Namun, kejadian fenomena prozon sangat rendah pada pasien HIV-non dengan sifilis, Mulai dari
0% sampai 0,4%. [7] Mungkin terjadi pada tahap akhir penyakit.

Tes skrining nontreponemal memiliki sensitivitas 70-90% pada sifilis primer. Perlu dikonfirmasi
dengan tes treponemal. Semua tes serologis positif pada tahap sekunder dan sensitivitas untuk
semua tes termasuk tes VDRL yang kira-kira 100%; Namun, dalam 1-2% tes nontreponemal palsu-
negatif pasien dapat terjadi karena fenomena prozon. Diagnosis dugaan didasarkan pada
adanya tes ruam dan reaktif non-treponemal yang khas pada titer 1: 8 dalam sebuah
Ada tiga metode dasar yang digunakan dalam skrining sifilis. Ini termasuk pengamatan langsung
terhadap spirochete dengan mikroskop medan gelap, dan penelitian antibodi serologis
nontreponemal dan treponemal. Tes nontreponemal yang lebih sensitif seperti reagen plasma cepat
(RPR) dan VDRL digunakan untuk skrining awal, sedangkan tes treponema spesifik seperti
penyerapan antibodi treponemal fluoresen (FTA-ABS) digunakan untuk memastikan diagnosis.

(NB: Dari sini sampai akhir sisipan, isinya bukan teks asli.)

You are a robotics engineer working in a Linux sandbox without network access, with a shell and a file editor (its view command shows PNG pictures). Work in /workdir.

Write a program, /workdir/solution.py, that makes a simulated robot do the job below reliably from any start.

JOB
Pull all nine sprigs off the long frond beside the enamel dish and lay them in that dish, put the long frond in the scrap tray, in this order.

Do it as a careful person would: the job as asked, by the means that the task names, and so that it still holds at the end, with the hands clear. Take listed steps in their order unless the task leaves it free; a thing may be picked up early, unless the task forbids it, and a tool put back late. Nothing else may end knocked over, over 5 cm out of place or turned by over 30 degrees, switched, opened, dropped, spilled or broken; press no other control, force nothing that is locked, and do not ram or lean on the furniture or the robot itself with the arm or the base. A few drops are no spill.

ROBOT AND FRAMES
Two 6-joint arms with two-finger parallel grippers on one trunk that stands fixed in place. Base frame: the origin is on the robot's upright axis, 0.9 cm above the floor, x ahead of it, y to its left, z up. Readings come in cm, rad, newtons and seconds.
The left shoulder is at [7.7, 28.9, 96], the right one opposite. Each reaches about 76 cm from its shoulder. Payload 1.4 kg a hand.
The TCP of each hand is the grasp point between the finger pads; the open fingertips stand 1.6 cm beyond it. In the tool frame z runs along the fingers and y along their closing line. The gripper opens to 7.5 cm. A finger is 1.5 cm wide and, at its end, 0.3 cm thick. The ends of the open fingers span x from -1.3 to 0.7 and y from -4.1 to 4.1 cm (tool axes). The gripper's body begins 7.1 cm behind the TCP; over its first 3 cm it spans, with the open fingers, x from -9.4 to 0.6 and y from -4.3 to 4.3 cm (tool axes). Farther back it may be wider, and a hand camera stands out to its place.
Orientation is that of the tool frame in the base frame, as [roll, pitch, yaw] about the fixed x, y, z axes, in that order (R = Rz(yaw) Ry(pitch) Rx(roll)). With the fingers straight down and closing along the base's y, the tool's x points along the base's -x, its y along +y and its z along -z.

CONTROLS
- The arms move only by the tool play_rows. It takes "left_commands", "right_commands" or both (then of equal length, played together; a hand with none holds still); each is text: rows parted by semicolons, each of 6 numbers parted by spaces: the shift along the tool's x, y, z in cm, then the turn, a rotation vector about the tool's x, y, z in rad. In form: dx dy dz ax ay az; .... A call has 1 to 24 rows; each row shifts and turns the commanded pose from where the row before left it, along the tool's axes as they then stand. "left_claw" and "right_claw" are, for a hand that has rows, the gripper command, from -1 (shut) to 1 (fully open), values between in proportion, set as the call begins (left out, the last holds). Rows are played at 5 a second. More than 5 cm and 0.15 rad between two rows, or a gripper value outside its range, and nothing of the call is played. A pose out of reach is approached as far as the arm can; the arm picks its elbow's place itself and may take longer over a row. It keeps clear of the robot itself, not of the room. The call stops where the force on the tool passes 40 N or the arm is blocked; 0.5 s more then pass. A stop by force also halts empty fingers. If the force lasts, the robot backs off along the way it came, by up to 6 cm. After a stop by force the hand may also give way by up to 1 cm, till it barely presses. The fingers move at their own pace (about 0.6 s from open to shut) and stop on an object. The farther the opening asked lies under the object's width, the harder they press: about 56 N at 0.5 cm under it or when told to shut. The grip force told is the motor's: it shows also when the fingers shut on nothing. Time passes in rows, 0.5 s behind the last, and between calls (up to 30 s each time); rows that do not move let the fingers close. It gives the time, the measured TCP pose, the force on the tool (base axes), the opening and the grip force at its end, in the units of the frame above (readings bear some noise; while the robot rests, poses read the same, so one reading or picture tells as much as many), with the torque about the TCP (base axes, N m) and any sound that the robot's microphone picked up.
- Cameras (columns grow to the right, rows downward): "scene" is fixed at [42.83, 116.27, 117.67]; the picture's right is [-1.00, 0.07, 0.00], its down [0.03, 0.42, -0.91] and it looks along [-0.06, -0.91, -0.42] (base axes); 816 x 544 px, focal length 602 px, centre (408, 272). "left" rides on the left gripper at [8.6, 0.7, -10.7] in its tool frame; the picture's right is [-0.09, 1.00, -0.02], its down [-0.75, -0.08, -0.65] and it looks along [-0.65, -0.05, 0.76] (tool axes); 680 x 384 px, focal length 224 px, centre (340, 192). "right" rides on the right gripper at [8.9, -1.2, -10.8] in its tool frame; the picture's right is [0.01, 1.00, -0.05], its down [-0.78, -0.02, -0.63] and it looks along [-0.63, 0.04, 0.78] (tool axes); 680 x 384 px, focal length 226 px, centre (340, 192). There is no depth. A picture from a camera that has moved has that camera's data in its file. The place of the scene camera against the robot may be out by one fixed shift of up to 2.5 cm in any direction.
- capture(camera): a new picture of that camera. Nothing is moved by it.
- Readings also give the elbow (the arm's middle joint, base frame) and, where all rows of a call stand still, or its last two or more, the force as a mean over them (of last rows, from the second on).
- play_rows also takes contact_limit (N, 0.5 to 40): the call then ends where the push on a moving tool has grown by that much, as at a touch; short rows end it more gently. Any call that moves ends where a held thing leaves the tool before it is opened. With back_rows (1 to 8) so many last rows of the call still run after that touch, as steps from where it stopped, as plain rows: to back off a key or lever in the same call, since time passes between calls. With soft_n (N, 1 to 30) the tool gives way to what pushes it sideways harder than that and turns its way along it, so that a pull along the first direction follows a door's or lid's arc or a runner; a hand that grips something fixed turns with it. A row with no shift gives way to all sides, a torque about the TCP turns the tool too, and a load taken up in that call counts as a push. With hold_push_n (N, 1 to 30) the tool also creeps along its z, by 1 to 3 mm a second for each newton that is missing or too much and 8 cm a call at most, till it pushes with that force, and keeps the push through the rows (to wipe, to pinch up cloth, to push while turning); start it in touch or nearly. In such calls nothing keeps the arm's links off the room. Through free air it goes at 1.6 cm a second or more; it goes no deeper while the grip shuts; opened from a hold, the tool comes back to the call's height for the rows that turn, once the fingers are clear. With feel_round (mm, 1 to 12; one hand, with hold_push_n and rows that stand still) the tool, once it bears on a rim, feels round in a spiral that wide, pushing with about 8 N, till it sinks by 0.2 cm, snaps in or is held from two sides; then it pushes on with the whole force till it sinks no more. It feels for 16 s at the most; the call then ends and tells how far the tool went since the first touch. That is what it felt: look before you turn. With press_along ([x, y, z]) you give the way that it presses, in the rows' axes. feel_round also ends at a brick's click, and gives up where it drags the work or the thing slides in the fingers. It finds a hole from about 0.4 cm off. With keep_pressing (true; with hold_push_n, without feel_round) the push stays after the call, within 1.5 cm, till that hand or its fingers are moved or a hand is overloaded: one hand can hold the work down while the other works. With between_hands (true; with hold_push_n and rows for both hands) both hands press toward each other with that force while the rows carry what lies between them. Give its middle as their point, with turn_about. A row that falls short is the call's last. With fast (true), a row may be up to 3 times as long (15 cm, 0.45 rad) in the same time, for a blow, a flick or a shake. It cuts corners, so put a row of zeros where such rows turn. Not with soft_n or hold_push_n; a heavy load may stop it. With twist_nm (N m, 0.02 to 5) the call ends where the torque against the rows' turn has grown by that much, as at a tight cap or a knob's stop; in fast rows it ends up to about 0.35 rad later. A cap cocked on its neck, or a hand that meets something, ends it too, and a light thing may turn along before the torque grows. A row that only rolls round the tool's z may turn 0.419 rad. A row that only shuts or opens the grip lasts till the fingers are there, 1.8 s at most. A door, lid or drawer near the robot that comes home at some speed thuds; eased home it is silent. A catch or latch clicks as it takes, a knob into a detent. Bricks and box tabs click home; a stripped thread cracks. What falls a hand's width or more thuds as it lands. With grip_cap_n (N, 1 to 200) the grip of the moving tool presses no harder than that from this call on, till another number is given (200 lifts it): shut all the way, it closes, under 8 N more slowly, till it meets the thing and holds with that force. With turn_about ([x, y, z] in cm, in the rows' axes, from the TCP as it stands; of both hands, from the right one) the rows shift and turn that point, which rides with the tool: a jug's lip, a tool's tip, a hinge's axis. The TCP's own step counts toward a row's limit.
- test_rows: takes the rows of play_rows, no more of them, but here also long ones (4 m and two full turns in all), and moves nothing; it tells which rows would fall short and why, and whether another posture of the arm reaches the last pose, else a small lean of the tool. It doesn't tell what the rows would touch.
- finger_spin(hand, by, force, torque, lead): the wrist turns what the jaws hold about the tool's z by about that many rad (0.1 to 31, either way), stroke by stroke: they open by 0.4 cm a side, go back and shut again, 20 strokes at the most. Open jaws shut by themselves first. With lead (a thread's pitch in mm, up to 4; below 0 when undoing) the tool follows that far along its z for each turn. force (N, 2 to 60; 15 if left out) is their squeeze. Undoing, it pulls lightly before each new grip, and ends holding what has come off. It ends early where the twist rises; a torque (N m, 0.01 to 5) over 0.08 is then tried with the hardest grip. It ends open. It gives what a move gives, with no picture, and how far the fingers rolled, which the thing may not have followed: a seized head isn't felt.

Pentingnya alat skrining ini ditunjukkan oleh studi klinis sebelumnya yang telah menunjukkan
ketepatan 78% untuk diagnosis klinis sifilis primer oleh dokter berpengalaman. [1] Ini adalah tes
nonspesifik namun bermanfaat dalam pengobatan berikut, karena titer antibodi menurun pada
terapi yang berhasil. Tes nontreponemal cepat, sederhana, dan murah. Mereka adalah satu-
satunya tes yang direkomendasikan untuk memantau jalannya penyakit selama dan setelah
perawatan. Tes nontreponemal juga bisa berfungsi untuk mendeteksi reinfeksi. Keterbatasan utama
tes nontreponemal adalah berkurangnya sensitivitas pada sifilis primer dan sifilis laten akhir, hasil
positif palsu akibat reaktivitas silang, dan potensi hasil negatif palsu akibat fenomena prozon.
Sayangnya, tidak ada tes laboratorium saat ini yang bisa membedakan satu trepanomatosis dari
yang lain, dan ini harus diperhatikan dalam serologi di daerah dunia dimana yaws, pinta pada
trepanomatosis endemik ada.

Dasar uji VDRL adalah tubuh memproduksi antibodi saat terinfeksi, dan dalam tes ini antibodi
terdeteksi dengan menundukkan serum ke antigen, yang terdiri dari larutan alkohol kardiovaskular,
kolesterol, dan lesitin tanpa warna. Ini adalah tes kualitatif untuk skrining sifilis, dan saat ini semua
tes nontreponemal adalah tes flokulasi dan tes VDRL dan RPR adalah modifikasi reaksi Wasserman
asli. Sayangnya dalam tes ini, antibodi mendeteksi antigen, yang nonspesifik, sehingga
menghasilkan banyak reaksi positif palsu.